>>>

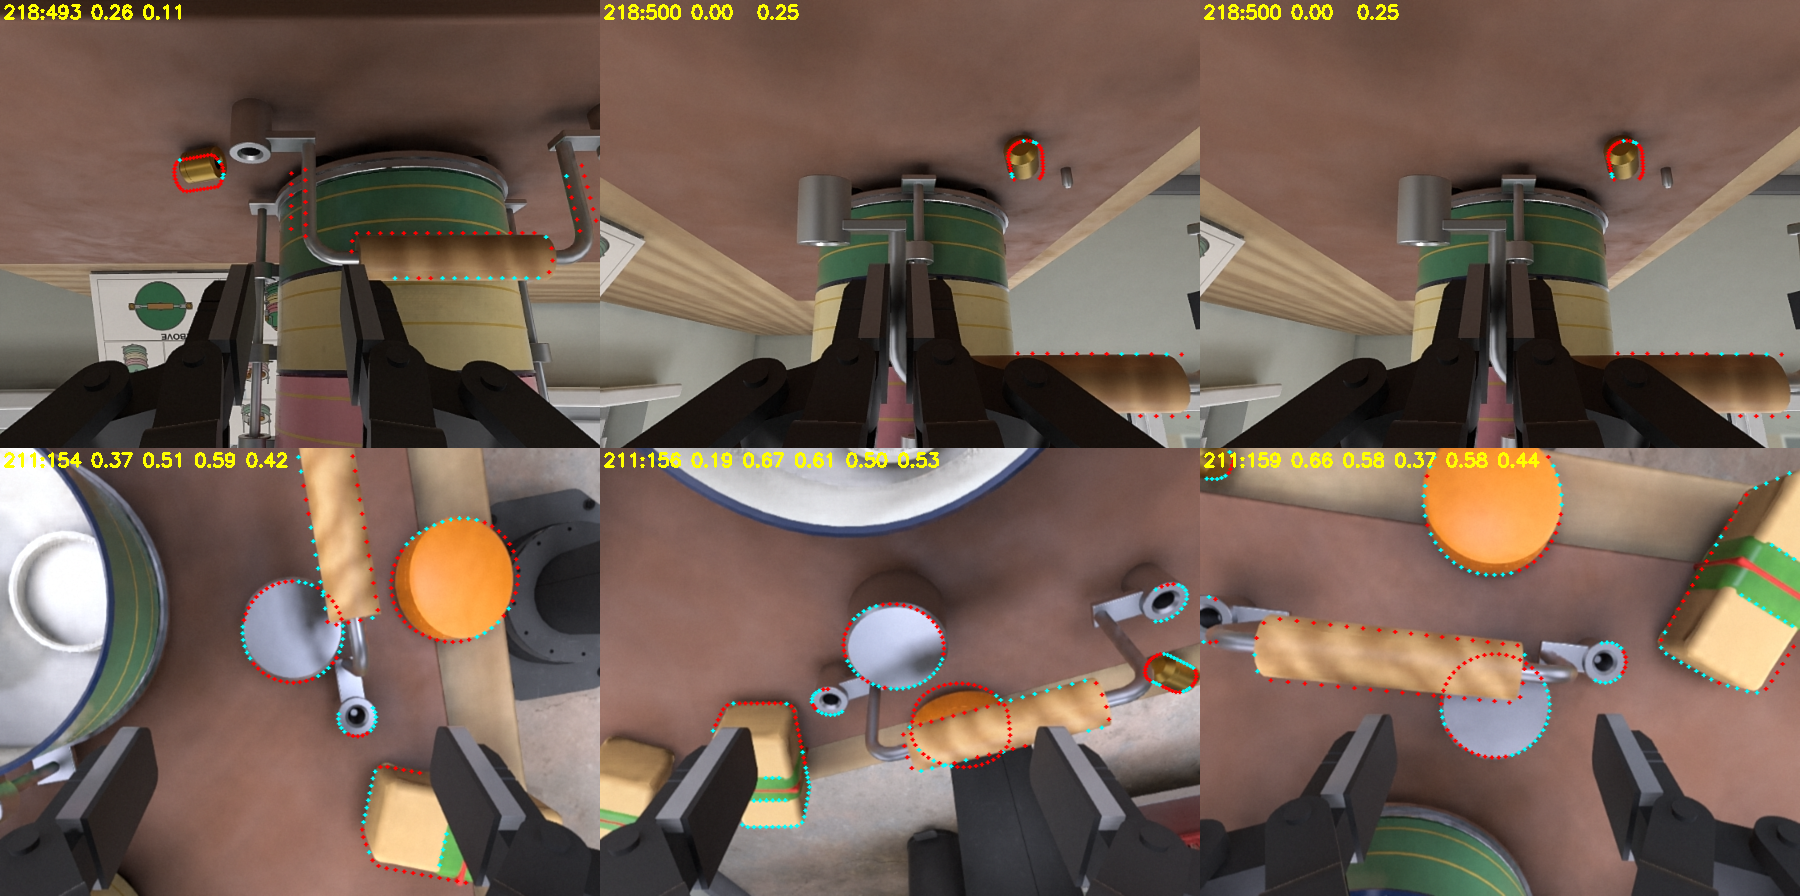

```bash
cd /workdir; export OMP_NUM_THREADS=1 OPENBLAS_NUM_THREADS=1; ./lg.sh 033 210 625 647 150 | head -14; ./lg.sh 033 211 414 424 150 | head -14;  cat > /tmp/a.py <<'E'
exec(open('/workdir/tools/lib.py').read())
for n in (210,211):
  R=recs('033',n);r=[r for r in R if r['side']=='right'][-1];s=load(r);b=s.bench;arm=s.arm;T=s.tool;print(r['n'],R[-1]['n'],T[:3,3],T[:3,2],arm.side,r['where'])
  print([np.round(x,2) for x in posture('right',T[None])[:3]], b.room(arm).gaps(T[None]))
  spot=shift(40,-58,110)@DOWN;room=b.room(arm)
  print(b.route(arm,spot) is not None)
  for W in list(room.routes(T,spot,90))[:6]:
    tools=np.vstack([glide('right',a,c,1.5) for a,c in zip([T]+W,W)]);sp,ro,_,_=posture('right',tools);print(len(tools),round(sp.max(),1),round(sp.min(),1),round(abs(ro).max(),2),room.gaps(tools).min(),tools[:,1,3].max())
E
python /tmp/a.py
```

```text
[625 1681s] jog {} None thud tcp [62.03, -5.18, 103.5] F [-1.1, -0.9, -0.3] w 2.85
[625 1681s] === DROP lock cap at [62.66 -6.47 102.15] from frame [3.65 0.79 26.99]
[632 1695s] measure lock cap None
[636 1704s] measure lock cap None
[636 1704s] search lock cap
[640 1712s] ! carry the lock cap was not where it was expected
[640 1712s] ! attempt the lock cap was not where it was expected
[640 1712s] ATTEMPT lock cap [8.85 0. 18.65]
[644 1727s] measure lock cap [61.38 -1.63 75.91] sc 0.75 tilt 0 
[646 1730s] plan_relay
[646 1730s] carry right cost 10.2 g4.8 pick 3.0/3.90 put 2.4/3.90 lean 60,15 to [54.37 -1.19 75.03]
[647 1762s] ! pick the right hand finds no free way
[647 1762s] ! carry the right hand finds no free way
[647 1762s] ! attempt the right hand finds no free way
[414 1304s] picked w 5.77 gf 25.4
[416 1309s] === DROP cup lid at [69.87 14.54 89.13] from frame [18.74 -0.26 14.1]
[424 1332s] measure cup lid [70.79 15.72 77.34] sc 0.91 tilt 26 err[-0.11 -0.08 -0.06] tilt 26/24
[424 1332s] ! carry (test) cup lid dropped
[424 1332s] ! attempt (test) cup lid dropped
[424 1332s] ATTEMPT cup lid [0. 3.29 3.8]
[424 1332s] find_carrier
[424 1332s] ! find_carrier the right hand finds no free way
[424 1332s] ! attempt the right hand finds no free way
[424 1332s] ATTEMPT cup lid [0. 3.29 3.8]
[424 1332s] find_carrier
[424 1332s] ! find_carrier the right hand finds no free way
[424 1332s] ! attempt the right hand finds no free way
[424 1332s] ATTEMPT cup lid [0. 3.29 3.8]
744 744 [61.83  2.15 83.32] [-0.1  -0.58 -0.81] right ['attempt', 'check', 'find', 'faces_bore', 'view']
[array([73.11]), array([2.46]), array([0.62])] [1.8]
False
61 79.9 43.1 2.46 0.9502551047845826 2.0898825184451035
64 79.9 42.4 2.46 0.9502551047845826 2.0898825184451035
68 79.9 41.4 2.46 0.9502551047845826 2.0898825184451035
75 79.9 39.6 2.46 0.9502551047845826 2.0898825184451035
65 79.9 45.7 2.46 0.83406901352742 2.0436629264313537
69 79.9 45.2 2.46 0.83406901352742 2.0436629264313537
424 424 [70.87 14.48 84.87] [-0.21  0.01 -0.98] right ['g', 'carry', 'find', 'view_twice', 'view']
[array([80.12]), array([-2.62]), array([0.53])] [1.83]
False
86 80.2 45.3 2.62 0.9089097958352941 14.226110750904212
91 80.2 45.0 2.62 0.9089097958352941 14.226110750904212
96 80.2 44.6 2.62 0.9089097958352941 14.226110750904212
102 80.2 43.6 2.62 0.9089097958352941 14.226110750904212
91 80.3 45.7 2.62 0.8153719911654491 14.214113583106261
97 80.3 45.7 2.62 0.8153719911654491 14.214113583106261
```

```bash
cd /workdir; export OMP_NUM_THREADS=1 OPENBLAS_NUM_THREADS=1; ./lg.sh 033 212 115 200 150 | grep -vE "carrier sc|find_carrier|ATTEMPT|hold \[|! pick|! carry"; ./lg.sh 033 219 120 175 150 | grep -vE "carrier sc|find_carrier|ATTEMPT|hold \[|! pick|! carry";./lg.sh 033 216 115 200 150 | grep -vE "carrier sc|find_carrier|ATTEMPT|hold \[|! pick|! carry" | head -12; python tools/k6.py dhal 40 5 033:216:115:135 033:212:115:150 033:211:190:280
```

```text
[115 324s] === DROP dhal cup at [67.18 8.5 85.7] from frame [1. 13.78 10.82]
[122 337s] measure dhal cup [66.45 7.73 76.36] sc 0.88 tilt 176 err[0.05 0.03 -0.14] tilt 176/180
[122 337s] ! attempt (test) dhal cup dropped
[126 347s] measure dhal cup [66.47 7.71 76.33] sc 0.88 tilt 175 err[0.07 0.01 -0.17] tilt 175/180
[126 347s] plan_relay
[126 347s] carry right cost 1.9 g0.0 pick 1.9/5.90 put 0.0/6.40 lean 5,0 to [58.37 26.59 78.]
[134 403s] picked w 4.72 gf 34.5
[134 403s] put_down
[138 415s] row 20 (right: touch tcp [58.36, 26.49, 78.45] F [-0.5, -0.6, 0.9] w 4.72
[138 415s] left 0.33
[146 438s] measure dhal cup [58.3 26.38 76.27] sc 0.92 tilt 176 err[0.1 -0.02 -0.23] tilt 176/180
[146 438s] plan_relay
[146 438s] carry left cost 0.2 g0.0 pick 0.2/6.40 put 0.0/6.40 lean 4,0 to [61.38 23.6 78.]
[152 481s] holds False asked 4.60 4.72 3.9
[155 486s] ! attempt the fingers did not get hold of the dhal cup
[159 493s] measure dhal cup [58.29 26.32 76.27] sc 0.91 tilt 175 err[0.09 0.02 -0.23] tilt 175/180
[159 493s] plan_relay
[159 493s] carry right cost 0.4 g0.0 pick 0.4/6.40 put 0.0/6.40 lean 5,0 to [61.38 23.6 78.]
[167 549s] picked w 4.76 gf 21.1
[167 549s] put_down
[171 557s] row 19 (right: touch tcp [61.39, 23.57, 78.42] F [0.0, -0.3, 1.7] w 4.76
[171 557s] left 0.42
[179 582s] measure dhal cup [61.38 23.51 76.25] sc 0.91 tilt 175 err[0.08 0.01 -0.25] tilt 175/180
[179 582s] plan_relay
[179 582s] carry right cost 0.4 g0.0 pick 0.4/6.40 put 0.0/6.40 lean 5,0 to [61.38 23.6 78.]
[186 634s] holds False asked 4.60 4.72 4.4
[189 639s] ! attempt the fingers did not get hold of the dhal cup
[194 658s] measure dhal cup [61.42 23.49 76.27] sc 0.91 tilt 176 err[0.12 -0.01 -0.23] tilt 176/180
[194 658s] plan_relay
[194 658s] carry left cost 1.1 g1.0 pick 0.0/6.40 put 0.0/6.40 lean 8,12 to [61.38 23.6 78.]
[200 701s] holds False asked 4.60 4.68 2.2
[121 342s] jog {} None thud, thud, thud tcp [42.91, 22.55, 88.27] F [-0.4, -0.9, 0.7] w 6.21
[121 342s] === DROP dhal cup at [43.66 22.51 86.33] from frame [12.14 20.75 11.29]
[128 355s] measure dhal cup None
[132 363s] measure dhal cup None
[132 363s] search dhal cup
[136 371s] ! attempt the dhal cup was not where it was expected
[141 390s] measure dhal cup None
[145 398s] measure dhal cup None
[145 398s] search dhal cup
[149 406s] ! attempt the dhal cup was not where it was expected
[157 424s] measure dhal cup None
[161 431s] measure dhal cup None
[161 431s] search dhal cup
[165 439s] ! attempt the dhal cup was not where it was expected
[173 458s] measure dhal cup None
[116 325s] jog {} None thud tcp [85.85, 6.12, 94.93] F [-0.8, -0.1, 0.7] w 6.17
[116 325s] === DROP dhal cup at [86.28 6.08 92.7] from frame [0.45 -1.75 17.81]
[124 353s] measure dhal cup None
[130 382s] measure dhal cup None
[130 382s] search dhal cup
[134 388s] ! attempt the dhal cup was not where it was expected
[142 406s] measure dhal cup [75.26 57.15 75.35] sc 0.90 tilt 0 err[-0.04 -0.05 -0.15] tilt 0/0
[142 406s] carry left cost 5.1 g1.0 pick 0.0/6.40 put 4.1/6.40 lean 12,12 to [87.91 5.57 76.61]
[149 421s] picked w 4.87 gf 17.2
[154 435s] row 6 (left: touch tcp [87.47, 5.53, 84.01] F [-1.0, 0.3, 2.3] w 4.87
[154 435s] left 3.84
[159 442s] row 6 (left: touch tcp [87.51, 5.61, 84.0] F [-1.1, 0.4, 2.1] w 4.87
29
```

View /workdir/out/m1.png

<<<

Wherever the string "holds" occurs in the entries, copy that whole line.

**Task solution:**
[152 481s] holds False asked 4.60 4.72 3.9
[186 634s] holds False asked 4.60 4.72 4.4
[200 701s] holds False asked 4.60 4.68 2.2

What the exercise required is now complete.